Beber Água da Rocha
Em nossa caminhada pela história do culto ao Coração de Cristo, vamos ficar ainda alguns momentos com os Santos Padres da Igreja. Um deles, São Justino, da Escola de Éfeso, deixou-nos vários textos sobre Jesus como fonte de água viva que encerram uma pequena teologia do Coração de Jesus: uma combinação de Jo. 7,37 com Jo. 19,34 e com a imagem de Cristo como a rocha da qual brota água (cf 1Cor. 10,34).
Nós cristãos somos o verdadeiro povo de Israel que nasce do Cristo, porque saímos do seu Coração como de uma rocha (Diálogo 135,5). Esta teologia era bem conhecida em toda a Ásia Menor e também na antiga Igreja africana. São Cipriano, por exemplo, também escreve sobre isto.
Em algumas obras da antiga Espanha encontramos a mesma doutrina.

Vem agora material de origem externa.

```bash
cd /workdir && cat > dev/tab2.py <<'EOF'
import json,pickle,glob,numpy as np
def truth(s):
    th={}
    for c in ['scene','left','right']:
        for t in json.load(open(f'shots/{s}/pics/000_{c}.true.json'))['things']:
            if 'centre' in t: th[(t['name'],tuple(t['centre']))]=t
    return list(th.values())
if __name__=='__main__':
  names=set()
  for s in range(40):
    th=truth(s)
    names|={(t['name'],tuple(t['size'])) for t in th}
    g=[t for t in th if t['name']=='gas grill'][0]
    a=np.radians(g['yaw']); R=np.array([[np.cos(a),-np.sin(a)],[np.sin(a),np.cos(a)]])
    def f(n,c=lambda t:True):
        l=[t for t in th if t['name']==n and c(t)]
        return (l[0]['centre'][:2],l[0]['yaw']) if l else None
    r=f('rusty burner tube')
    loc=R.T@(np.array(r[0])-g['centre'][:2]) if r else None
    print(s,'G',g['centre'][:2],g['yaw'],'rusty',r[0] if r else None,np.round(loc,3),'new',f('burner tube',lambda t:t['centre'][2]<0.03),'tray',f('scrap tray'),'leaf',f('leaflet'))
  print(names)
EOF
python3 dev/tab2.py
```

O bispo Gregório de Elvira escrevia: “Quando o povo passava sede no deserto, Moisés bateu na rocha com a sua vara, isto é, com madeira, e brotaram rios de água. Assim foi prefigurado o mistério do Batismo. Porque a rocha é o símbolo de Cristo, como afirma o Apóstolo (S. Paulo): bebiam da rocha espiritual que os seguia. A rocha, porém, era Cristo. Por isso, não há dúvida, essa rocha era o corpo do Senhor que foi ‘batido’ (ferido) com a madeira da Cruz, e agora dele brota água viva para todos os que têm sede. Assim está escrito: Do seu seio correrão rios de água viva” (Tractatus Origenis 15, p. 165, Ed.Batiffol, Paris 1900).
Santo Ambrósio seguia a Escola Alexandrina e dizia que nós, que bebemos da fonte que é Cristo, tornamo-nos, agora, fonte de água viva para os outros. Apesar disso, ele deixou-nos uma linda mensagem, bem dentro da doutrina da Escola de Éfeso: Cristo é a fonte e nós somos convidados a beber. Veja o que ele escreveu: “Bebe de Cristo, porque Ele é a rocha donde brota a água. Bebe de Cristo, porque Ele é a fonte da vida. Bebe de Cristo, porque Ele é o rio cuja corrente traz alegria à cidade de Deus. Bebe de Cristo, porque Ele é a paz. Bebe de Cristo, porque do seu seio correm rios de água viva” (Explanatio Psalmorum 1,33).
Encontramos, aqui, uma expressão muito cara aos irmãos Rahner: Fonte de vida. E, a fonte de vida é Cristo, porque o Senhor ressuscitado entrega-nos o Espírito. O seu Coração é a casa, a lareira do Espírito. O Coração de Jesus dá-nos um coração novo porque nos dá seu Espírito.
São Boaventura lembra-nos que a Eucaristia nasce do Coração apaixonado de Jesus: “Ele que amara os seus, amou-os até o fim”(Jo. 13,1). Jesus levou o seu amor até o limite extremo. A Tradição da Igreja viu sempre no sangue que brotou do lado aberto de Cristo na Cruz, um símbolo da Eucaristia.
São Boaventura escreve: “Para que do lado de Cristo, morto na cruz, se formasse a Igreja e se cumprisse a Escritura que diz: ‘olharão para Aquele que transpassaram’, a Divina Providência permitiu que um dos soldados lhe abrisse com a lança o lado sacrossanto e dele fizesse brotar sangue e água. Este é o preço de nossa redenção, saído daquela divina fonte, isto é, do íntimo do seu Coração, para dar aos sacramentos da Igreja o poder de conferir a vida da graça e se tornar para aqueles que vivem em Cristo uma fonte de água viva que jorra para a vida eterna” (LH, III, p. 635).